The event was organised by the Hong Kong Special Administrative Region Government (HKSARG), supported by the People’s Republic of China’s Ministry of Foreign Affairs, National Development and Reform Commission and Ministry of Commerce, and the People’s Bank of China, in association with the Hong Kong Trade Development Council (HKTDC). 

First Belt and Road Summit explores business

In his welcome remarks, HKTDC Chairman Vincent HS Lo said that the Hong Kong Trade Development Council has been promoting the city as an integrator that brings together governments, capital and expertise to maximize Belt and Road opportunities.

Policy coordination, sector cooperation and ASEAN development

There were three panel sessions. The first panel, chaired by Laura Cha, Chairman of Hong Kong’s Financial Services Development Council, analysed investment opportunities from policy makers’ perspective. The panellists shared their views on how governments can develop their own policies and work with other countries to facilitate cooperation. The speakers included HE Eng Sultan Saeed AlMansoori, Minister of Economy, the United Arab Emirates; HE Ong Ka Chuan, Second Minister of International Trade and Industry, Malaysia; Franky Sibarani, Chairman, Indonesia Investment Coordinating Board (BKPM); and the Hon Gregory So, Secretary for Commerce and Economic Development, HKSAR.

Addressing the topic, ‘Enhancing cross-sector connectivity among economies along the Belt and Road is a major goal of the Initiative,’ the second panel presented influential business leaders offering their insights into closer cooperation between different sectors within the Belt and Road framework.
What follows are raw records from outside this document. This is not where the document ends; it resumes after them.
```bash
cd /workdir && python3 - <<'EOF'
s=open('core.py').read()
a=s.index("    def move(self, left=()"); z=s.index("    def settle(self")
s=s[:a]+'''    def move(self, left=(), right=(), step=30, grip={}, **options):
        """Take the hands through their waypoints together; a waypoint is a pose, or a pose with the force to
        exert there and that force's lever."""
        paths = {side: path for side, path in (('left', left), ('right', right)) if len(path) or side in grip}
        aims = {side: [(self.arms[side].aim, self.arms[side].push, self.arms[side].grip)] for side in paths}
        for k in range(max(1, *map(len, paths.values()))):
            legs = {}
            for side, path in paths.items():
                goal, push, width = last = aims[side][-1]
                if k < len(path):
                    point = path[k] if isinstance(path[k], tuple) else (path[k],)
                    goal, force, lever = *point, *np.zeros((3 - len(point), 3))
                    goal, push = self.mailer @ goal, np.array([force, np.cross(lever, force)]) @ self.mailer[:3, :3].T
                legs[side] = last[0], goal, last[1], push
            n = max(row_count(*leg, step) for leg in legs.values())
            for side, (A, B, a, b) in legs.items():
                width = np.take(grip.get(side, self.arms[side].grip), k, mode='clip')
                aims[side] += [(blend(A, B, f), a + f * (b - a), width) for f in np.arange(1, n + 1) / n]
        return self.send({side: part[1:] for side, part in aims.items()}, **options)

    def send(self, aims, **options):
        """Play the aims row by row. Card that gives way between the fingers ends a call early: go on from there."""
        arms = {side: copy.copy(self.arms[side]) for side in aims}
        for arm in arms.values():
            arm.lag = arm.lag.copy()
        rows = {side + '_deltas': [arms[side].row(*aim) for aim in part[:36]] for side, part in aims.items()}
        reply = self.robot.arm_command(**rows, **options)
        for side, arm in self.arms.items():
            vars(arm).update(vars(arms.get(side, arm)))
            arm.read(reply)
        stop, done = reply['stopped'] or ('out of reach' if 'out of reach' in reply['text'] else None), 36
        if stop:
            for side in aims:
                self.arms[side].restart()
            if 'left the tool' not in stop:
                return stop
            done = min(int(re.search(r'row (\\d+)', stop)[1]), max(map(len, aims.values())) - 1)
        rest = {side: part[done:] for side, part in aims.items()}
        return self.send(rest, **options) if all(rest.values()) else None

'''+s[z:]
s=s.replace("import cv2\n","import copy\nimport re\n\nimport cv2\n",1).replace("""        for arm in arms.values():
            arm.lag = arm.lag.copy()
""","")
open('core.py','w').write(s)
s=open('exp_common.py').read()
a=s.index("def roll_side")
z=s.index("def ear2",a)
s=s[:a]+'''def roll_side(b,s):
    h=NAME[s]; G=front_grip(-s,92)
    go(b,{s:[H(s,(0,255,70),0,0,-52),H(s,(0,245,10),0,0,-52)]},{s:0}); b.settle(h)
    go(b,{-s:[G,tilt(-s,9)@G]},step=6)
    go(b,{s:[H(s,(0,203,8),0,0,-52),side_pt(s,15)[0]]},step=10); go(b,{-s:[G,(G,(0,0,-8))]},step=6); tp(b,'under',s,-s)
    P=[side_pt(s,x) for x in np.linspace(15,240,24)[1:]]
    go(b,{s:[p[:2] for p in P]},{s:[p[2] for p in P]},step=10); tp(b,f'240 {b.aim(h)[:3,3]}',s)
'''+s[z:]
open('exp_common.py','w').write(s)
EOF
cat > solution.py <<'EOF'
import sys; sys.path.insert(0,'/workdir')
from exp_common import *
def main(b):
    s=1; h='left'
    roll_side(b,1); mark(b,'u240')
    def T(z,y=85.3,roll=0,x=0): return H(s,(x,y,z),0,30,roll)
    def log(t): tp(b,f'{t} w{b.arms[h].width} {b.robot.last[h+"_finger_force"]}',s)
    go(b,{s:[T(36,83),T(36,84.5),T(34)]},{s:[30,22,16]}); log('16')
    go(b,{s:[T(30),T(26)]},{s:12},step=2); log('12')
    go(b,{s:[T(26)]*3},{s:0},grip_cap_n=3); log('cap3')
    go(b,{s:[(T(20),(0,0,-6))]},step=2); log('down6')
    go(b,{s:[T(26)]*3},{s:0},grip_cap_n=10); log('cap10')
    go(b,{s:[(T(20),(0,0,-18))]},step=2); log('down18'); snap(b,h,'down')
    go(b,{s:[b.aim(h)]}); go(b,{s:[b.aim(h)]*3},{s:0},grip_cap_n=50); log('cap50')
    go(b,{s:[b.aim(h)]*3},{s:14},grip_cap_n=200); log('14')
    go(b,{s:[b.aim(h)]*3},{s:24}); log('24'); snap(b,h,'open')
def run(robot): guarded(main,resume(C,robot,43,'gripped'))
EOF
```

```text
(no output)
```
Putting forth their views were: Victor Fung, Group Chairman, Fung Group (Panel Chair); HE Sultan Ahmed Bin Sulayem, Group Chairman and Chief Executive Officer, DP World; Douglas Flint, Group Chairman, HSBC Holdings plc; Dr DJ Pandian, Vice President and Chief Investment Officer, Asian Infrastructure Investment Bank; Lin Jingzhen, Deputy Chief Executive, Bank of China (Hong Kong) Limited; and Professor the Hon KC Chan, Secretary for Financial Services and the Treasury, HKSAR.

The third panel examined the importance of closer business partnerships and the crucial role of ASEAN in the Belt and Road Initiative. The panel was chaired by Kevin Sneader, Chairman, Asia, McKinsey & Company and featured ASEAN business elites, including, Narong Chearavanont, Vice Chairman, Charoen Pokphand Group; Suryo Bambang Sulisto, Chairman, KADIN Indonesia Honorary Council and Founder, PT Satmarindo Group; Teresita Sy-Coson, Vice Chairperson, SM Investments Corporation; Tan Sri Dr Francis Yeoh Sock Ping, Managing Director, YTL Group; and Dr Jonathan Choi, Chairman, Sunwah Group.

Investment opportunities

Hon John Tsang, Financial Secretary of the HKSAR, delivered opening remarks during the keynote luncheon and Han Weiqiang, Chairman of the Supervisory Committee of China International Capital Corporation, introduced the keynote speaker Jin Qi, Chairman of the Silk Road Fund. The $40 billion Silk Road Fund was established to help finance the Belt and Road Initiative, mainly in infrastructure and resources, as well as projects related to industrial and financial cooperation. Jin said that Hong Kong can facilitate communications and connections among Belt and Road countries, and can provide an ideal platform for financing and asset management.

At the Dialogue on ‘The Way Forward,’ HKTDC Chairman Lo shared the stage with Wang Zhan, President of the Shanghai Academy of Social Sciences and Executive Vice President of Yangtze Council. The dialogue delved more deeply into the next steps for the Initiative and explored how businesses can plan strategically to prepare themselves for the Belt and Road opportunities ahead. During the Dialogue, Chen Dongsheng, President of China Entrepreneurs Forum announced the setting up of a Belt and Road fund in Hong Kong to capitalise on the opportunities.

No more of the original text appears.